И они вместе вошли в приемную.
Холдейн и Лейсер сели за двухместный столик в укромном уголке, словно двое любовников в простом кафетерии. Это был один из тех ресторанов, где пустые бутылки из-под кьянти считают достаточно привлекательными элементами оформления интерьера, даже не пытаясь оживить его чем-то еще. Уже назавтра или через месяц он мог закрыться, и никто бы этого даже не заметил. Но пока он был новым и популярным, а его хозяин надеялся на светлое будущее заведения, клиентам было вполне уютно. Лейсер заказал натуральный бифштекс, свое любимое блюдо, и поглощал его, сидя очень прямо, прочно уперев локти в стол.
Поначалу Холдейн словно забыл о цели встречи. Он стал достаточно косноязычно рассказывать о своем военном опыте, о департаменте и об операциях, о которых давно начисто забыл, но освежил в памяти, порывшись днем в архивных папках. Причем рассказывал он – это казалось уместным – только о тех агентах, которым удалось остаться в живых.
Вспомнил он и о курсах, которые когда-то закончил Лейсер. Интересовало ли его с тех пор радиодело хоть в какой-то степени? Честно говоря, нет. А рукопашный бой? В этом как-то не возникало необходимости.
– Насколько я помню, во время войны вам пару раз случалось попадать в скверные переделки, – осторожно намекнул Холдейн. – По-моему, у вас были неприятности в Голландии, или я путаю?
Собеседник сдержанно кивнул. Это был явно не тот эпизод, что льстил тщеславию и возбуждал приятные воспоминания о старых добрых временах.
– Да, я тогда крупно влип, – согласился он. – А все по молодости.

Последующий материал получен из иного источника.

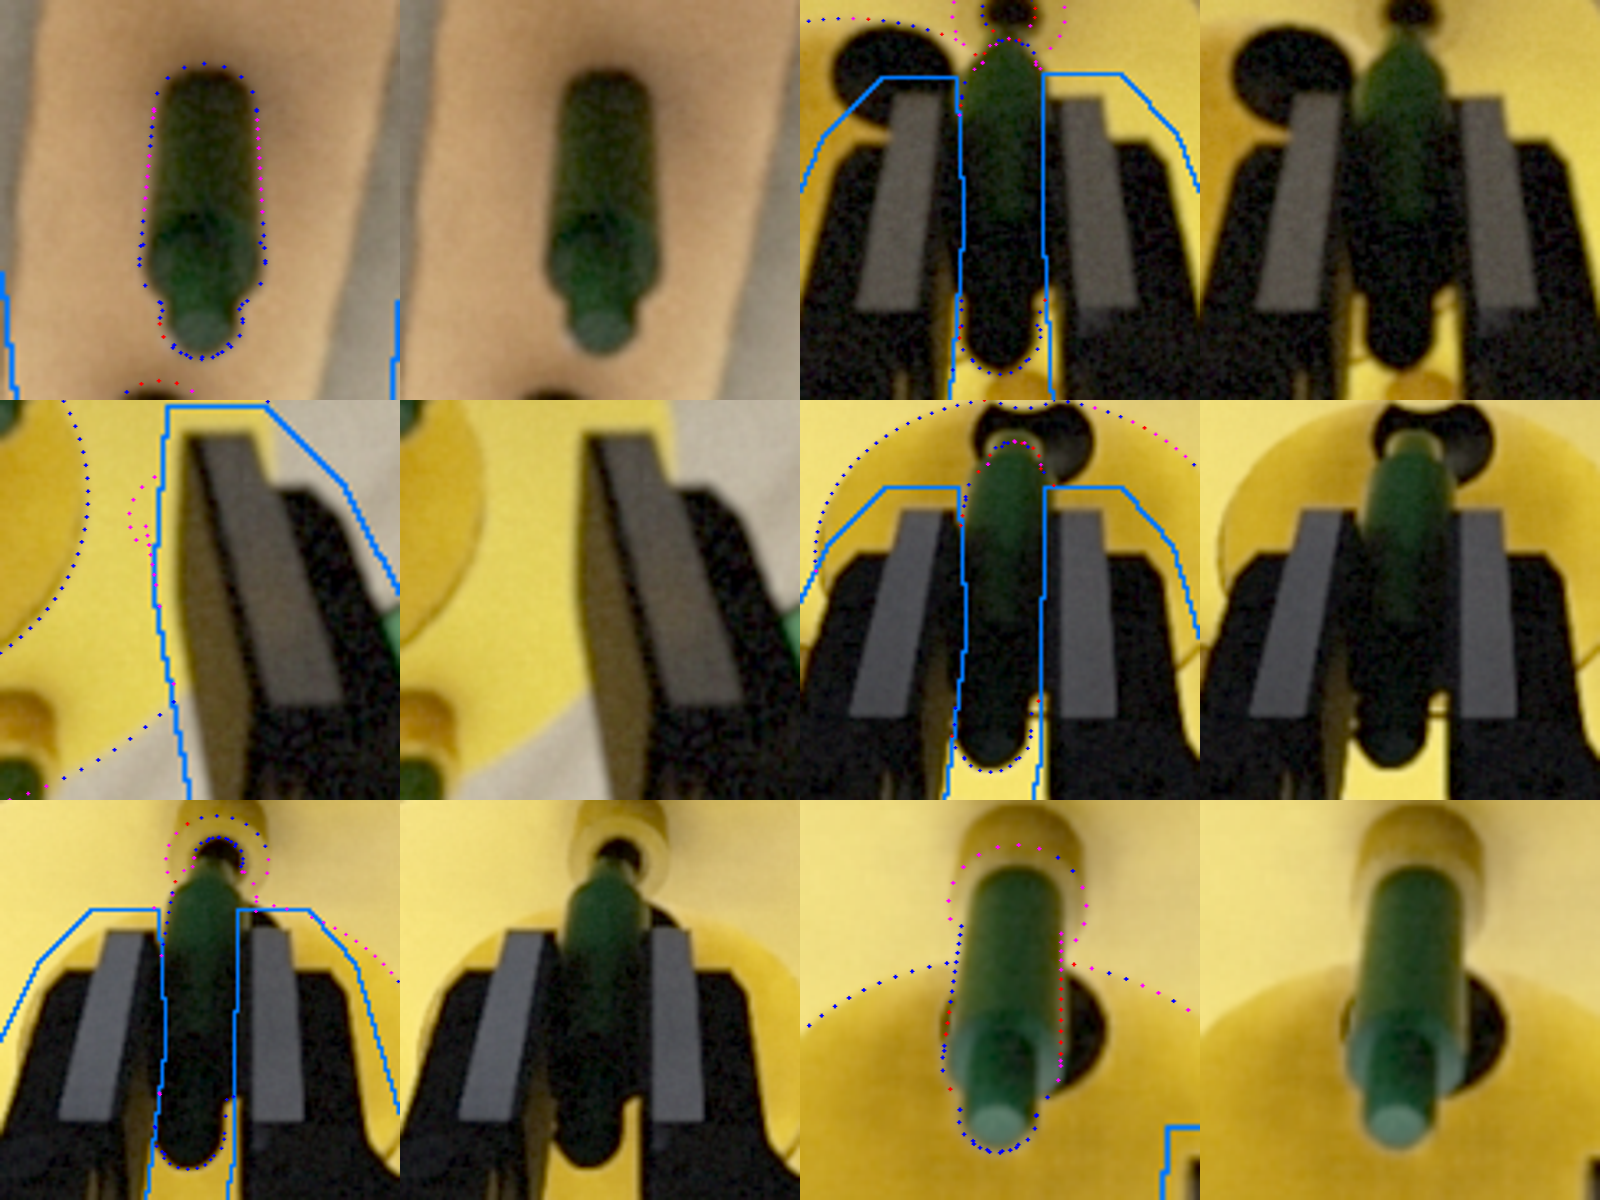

– Что же с вами стряслось?
Лейсер посмотрел на Холдейна, часто моргая, словно его только что разбудили, а потом начал рассказ. Это была одна из тех военных историй, которые тысячекратно повторялись в разных вариантах с первого дня начала войны, такая же далекая от этого уютного ресторанчика, как голод и нищета, и звучавшая тем более неправдоподобно, чем честнее рассказывалась. Он словно говорил не о себе самом. Как будто героем был кто-то другой, а он лишь услышал обо всем по радио. Его поймали, он сбежал. Много дней ему нечего было есть, ему пришлось убивать, чтобы выжить, а потом он попал к своим и был переправлен в Англию. Рассказывал он почти спокойно. Вероятно, потому, что сейчас война уже виделась с большой дистанции. Вполне возможно, все его слова были чистой правдой. Но получалось, как у вдовы-католички из Италии, когда она рассказывает о смерти мужа, – вся страсть из сердца уходит в громкие слова. И все же было отчетливо понятно: он вспоминает только потому, что его попросили. Если в его истории мелькали почти невероятные героические поступки, то в отличие от Леклерка он упоминал о них не для того, чтобы произвести впечатление на других, а чтобы защитить себя. Он казался сейчас очень замкнутым человеком, почти отвыкшим говорить вслух, – человеком, так давно живущим в изоляции от общества, что теперь ему трудно было к нему заново привыкать. Он говорил на правильном английском, но у него вдруг прорезался сильный иностранный акцент, причем такое произношение не смог бы воспроизвести самый умелый имитатор. Голос остался вроде бы тем же, но в этом окружении зазвучал до странности чужим.